The dragon crooned again as if she was singing along with her. Blood thumped in her ears. Dreamfyre's sapphire spines twisted in the winds, sky and silver membranes like the sails on a ship. Seven hells hath no fury like a mother protecting her children, nor the Fourteen Flames mimic the song of vengeance, cold like ice, burning like fire inside of her heart. Aegon had taken care of the rats, and soon enough, the White Worm would be dead too. She'd show Daemon the true meaning of their house words. Fire for fire, blood for blood.
As her violet eyes befell the form of Caraxes, soaring over the Riverlands, crimson and copper. Flown far enough from where he had split from the skinny brown dragon's side. She strained her eyes to glare at the form of black leather and onyx armour. If this was to be her death, so be it. A fall from the sky, to spikes or to earth, burned like her husband had been, it didn't matter. So long as he was gone. Until he faced punishment for the death he ordered.
Helaena called out in Valyrian, leather and chainmail covered chest pressed into the front of the saddle and reins bound tight around her hands. Strands of silver-gold-moonglow hair flying free of the braids she had woven that very morning. The same braids her mother had taught her all those years ago.
Dreamfyre dove. Soaring swiftly despite her size, the scream of the wind in her ears and against the dragon's mighty wings. As they drew closer, faster and faster and faster. If this was the day of her death, she'd face it with a stiff lip. No return, no return, no reason. She had come this far. Regardless, fear coiled in her belly like a viper ready to strike. Death would always be scary, a stranger, a crow cloaked in shadows with leathery wings like a bat, claws like a dragon and the shape of a tall, thin man lingered in the dark corners of her vision, the Stranger - ready to lead them to the world beyond.
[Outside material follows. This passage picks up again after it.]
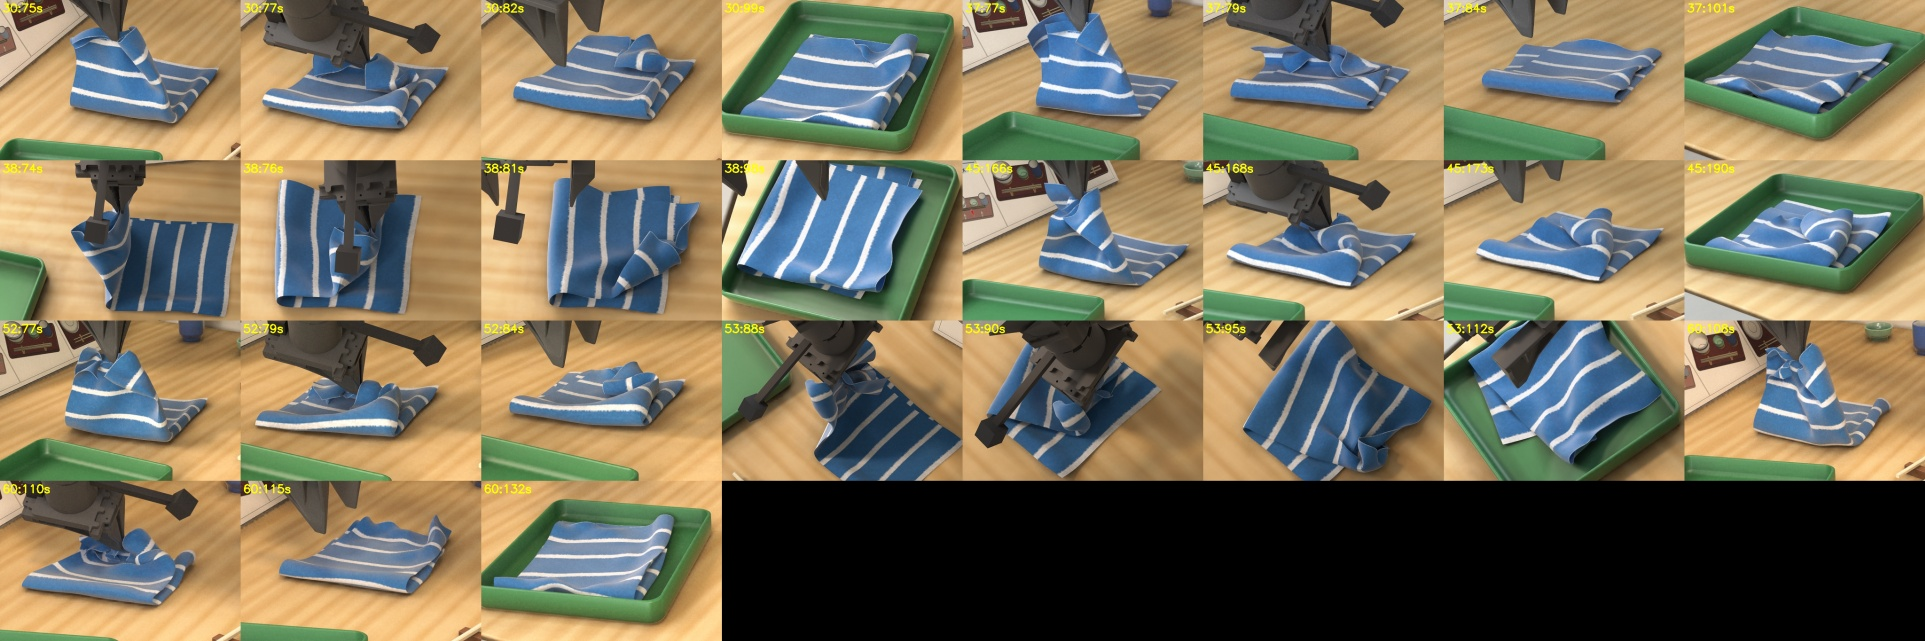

She was not ready to face Jaehaerys. The little boy whose body was butchered and head hacked off by a half-blunt blade - Helaena didn't think she could ever be.. Yet, at the very least, the gods would pass their judgment upon his killers. Pass judgement upon Daemon Targaryen and his band of rabid hounds and scorpions. Death, death! The Stranger crowed through the wind.
The Mother's hymn found its way past her lips and into the wind. Flies and spiders and birds. She pleaded for the Warrior's strength, for the Maiden's goodness and the Father's justice. Fire in her blood, rage belly and thunder in her heart, the gods whispered something soft into her ear. Not a riddle, not a vision nor prophesy. Dreamfyre roared. Fire reigned o'er the back of the crimson beast, mighty dragons of blue and red danced.